D-Wave Quantum has announced the release of a new open-source quantum AI toolkit, designed to help developers and researchers integrate quantum computing into machine learning (ML) workflows. The initiative represents a significant step in the company’s efforts to drive the adoption of annealing quantum systems for artificial intelligence applications across industry and research.
The toolkit is part of D-Wave’s Ocean software suite and is now available for free. It enables seamless integration with PyTorch, one of the most widely used machine learning frameworks for developing and training deep learning models.
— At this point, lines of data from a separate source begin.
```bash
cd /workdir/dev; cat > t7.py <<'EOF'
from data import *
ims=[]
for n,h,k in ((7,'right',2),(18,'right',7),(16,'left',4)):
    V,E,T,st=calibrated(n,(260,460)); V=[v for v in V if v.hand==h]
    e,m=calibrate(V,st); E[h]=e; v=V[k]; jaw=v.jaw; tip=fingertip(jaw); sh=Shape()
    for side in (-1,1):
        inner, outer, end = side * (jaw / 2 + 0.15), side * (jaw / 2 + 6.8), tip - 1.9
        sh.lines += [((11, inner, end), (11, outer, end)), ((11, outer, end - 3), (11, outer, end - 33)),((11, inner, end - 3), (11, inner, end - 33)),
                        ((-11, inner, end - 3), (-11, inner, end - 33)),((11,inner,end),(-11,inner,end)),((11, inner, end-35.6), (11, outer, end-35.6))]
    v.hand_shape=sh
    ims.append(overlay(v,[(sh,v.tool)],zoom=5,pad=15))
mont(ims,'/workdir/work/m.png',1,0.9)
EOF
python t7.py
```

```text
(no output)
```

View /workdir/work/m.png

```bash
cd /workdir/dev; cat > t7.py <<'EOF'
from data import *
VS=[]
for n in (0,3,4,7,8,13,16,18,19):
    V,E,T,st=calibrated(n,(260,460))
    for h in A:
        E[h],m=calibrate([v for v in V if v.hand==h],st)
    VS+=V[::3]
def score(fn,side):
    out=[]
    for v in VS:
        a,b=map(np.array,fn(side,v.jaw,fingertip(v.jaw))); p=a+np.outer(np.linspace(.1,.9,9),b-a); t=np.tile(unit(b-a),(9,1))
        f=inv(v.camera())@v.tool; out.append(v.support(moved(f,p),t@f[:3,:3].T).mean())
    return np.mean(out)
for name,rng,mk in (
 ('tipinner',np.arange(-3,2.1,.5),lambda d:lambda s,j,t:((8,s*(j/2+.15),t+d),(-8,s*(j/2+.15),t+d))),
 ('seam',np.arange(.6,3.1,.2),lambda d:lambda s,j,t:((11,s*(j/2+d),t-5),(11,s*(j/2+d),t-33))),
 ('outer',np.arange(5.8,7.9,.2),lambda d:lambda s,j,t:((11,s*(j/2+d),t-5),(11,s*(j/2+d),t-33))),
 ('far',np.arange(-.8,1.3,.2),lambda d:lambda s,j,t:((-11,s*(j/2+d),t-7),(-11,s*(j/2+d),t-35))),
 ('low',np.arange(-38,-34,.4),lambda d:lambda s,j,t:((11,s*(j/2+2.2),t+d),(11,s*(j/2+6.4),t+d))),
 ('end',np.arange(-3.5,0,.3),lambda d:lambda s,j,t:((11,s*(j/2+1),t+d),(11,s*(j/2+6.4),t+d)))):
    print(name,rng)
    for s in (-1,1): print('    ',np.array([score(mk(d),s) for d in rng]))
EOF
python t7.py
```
With this release, developers can begin building hybrid classical-quantum AI models with minimal friction, using familiar tools and interfaces.
At the core of the offering is a PyTorch neural network module tailored for training restricted Boltzmann machines (RBMs) – a class of generative neural networks commonly applied in tasks such as image generation, pattern recognition, and drug discovery. Because RBM training is computationally intensive and often bottlenecked by classical hardware, D-Wave positions its quantum processors as a compelling alternative for improving performance and reducing training times.
D-Wave Quantum also released a demonstration showcasing how the toolkit can be used to generate basic visual representations using its quantum systems. The demo, intended as a proof of concept, highlights how quantum resources can contribute to emerging generative AI workflows by accelerating computationally demanding tasks that underpin model training.
“With this new toolkit and demo, D-Wave is enabling developers to build architectures that integrate our annealing quantum processors into an expanding set of ML models,” said Dr. Trevor Lanting, Chief Development Officer at D-Wave. “As customers increasingly explore synergies between quantum computing and AI, we’re providing the tools to make that exploration more accessible and practical.”
Real-World Collaborations
D-Wave’s announcement also highlights real-world collaborations aimed at testing and advancing quantum AI applications. One example is its partnership with Japan Tobacco Inc., where D-Wave technology was used in a proof-of-concept for drug discovery. The study showed that AI models trained on D-Wave’s quantum systems outperformed those trained with conventional methods.
Similarly, at the Jülich Supercomputing Centre in Germany, researchers used D-Wave’s quantum platform to enhance the accuracy of protein-DNA binding predictions. By combining quantum computing with support vector machines, the team reported significant improvements in classification accuracy, marking a notable achievement in bioinformatics.
In another research milestone, Canada’s TRIUMF laboratory and affiliated institutions published results in npj Quantum Information, detailing how D-Wave’s quantum systems provided speed advantages in simulating high-energy particle interactions. These simulations, critical to particle physics research, are now being considered for use in AI models to generate large-scale synthetic data more efficiently.
To support further experimentation in this domain, D-Wave is inviting organizations to join its Leap Quantum LaunchPad program, which offers access to tools, technical guidance, and quantum hardware for AI-related innovation.
As demand for AI infrastructure continues to grow, D-Wave’s move to make quantum AI development more accessible signals a broader shift toward hybrid computing architectures that blend classical and quantum resources. With this release, the company is positioning its annealing quantum technology as a viable component in the evolving AI ecosystem – particularly for enterprise and research applications seeking performance gains in complex data modeling tasks.